Three equal bodies can be arranged to orbit in a figure of 8. The starting positions of the bodies should be on a line and equal distance from each other. The initial velocity vector of the centre body should be twice the magnitude and in the exact opposite direction of the outer bodies:

Figure 8 orbit

A handy function can be written to create a system like this.

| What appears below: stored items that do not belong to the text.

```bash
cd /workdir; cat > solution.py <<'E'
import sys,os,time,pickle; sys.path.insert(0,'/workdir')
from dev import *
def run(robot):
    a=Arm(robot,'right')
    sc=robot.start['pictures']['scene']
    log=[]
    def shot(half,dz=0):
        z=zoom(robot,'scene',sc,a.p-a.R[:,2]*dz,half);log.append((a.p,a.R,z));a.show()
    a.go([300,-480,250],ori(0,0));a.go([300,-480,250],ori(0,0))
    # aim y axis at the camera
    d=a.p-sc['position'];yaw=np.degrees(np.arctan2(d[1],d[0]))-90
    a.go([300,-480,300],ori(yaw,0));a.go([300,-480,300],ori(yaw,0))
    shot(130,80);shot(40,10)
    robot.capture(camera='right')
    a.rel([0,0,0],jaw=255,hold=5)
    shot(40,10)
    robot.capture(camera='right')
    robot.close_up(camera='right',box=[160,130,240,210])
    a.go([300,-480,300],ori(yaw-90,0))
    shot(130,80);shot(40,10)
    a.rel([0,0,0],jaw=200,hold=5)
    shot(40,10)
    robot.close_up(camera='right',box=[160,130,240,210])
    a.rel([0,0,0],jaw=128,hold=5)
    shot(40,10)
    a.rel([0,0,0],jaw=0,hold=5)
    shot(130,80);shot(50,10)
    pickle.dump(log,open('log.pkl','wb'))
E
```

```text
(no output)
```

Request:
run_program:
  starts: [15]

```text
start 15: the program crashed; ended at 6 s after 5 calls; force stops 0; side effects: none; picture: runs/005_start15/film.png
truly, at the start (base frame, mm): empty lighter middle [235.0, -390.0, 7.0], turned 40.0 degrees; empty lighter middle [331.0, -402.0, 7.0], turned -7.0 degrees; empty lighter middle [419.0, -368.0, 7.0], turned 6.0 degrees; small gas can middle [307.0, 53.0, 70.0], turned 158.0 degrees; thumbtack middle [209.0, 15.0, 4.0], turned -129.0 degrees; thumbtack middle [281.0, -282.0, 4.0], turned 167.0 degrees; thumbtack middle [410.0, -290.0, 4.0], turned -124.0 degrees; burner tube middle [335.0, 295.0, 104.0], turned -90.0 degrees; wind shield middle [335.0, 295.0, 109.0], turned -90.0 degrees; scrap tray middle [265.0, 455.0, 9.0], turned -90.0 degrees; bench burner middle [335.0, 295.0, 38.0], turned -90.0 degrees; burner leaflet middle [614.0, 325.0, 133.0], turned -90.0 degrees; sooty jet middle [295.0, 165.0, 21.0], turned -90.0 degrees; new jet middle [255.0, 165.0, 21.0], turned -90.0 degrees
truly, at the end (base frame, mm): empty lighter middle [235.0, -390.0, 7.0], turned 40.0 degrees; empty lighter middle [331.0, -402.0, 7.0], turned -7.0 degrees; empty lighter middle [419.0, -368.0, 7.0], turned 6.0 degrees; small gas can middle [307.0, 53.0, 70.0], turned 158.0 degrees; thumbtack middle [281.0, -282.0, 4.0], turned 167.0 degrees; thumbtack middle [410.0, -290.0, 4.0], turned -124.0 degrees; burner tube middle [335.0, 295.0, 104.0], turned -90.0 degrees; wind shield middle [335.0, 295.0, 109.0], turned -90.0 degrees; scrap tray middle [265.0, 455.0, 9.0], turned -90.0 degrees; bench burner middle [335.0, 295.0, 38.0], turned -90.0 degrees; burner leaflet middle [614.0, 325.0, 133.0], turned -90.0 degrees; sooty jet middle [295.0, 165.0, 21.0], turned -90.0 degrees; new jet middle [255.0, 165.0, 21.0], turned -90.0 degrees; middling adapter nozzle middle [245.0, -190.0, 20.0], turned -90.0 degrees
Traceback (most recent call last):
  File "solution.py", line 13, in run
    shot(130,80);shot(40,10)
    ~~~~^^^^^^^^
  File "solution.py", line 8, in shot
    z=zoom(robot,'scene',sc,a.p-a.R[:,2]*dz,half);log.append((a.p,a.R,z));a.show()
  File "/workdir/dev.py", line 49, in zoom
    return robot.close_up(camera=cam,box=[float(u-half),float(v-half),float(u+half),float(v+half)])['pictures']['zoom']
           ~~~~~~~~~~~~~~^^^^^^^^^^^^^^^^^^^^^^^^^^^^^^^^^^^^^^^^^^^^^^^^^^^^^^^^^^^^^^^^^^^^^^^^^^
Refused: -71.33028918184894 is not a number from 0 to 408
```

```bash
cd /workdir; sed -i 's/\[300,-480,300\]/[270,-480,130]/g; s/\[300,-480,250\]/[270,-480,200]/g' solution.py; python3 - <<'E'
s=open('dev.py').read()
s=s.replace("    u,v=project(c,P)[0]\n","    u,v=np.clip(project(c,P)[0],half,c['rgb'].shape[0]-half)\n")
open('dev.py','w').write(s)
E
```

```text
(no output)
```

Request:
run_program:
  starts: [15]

void ThreeBody::initEqualInlineSystem(int mass, Vector<2> velocity) {
    bodies[0].mass = mass;
    bodies[0].position = Vector<2>(-1, 0) * mass;
    bodies[0].velocity = velocity;
    bodies[1].mass = mass;
    bodies[1].position = Vector<2>(1, 0) * mass;
    bodies[1].velocity = velocity;
    bodies[2].mass = mass;
    bodies[2].position = Vector<2>(0, 0) * mass;
    bodies[2].velocity = velocity * -2; // opposite and equal to other 2 velocities
}

Then we can experiment with different velocity directions. e.g. The following vector generates a stable figure of 8:

ThreeBody::initEqualInlineSystem(4, Vector<2>(0.347111, 0.532728));

And a more chaotic, but still stable, system is created with:

ThreeBody::initEqualInlineSystem(4, Vector<2>(0.210832, 0.51741));

Broucke Orbit

A Broucke orbit looks like two bodies orbitings each other, which in turn are orbiting around a third body in a larger orbit.

Broucke orbit

Symmetrical stable version:

bodies[0].mass = 4;
bodies[0].position = Vector<2>(0.336130095, 0) * 4;
bodies[0].velocity = Vector<2>(0, 1.532431537);
bodies[1].mass = 4;
bodies[1].position = Vector<2>(0.7699893804, 0) * 4;
bodies[1].velocity = Vector<2>(0, -0.6287350978);
bodies[2].mass = 4;
bodies[2].position = Vector<2>(-1.1061194753, 0) * 4;
bodies[2].velocity = Vector<2>(0, -0.9036964391);

Asymmetrical stable version:

bodies[0].mass = 4;
bodies[0].position = Vector<2>(-2.855484,-0.099324);
bodies[0].velocity = Vector<2>(-0.14822,-0.47005);
bodies[1].mass = 4;
bodies[1].position = Vector<2>(-1.785072,0.406224);
bodies[1].velocity = Vector<2>(-1.47620,1.02377);
bodies[2].mass = 4;
bodies[2].position = Vector<2>(4.640556,-0.306904);
bodies[2].velocity = Vector<2>(-0.20557,1.39997);

More complex stable orbits can be created, but these tend to destabilise over a short time due to errors introduced by the approximate nature of the Euler method used.

Possible Improvements

Because of the low accuracy of the integration method used, it may not be possible to simulate some of the more complex orbits with them becoming unstable quickly. One possible way of improving the accuracy is to use an adaptive time step. Since the bodies tend to travel faster when closer together we could try reducing the time step when the bodies are closer together.

Another thing we could do if we are interested in keeping an orbit stable is to reset the simulation to the exact initial conditions after we know that one complete orbit should have been made. This would prevent the second ‘lap’ of the orbit from being slightly different to the first and building up error over time.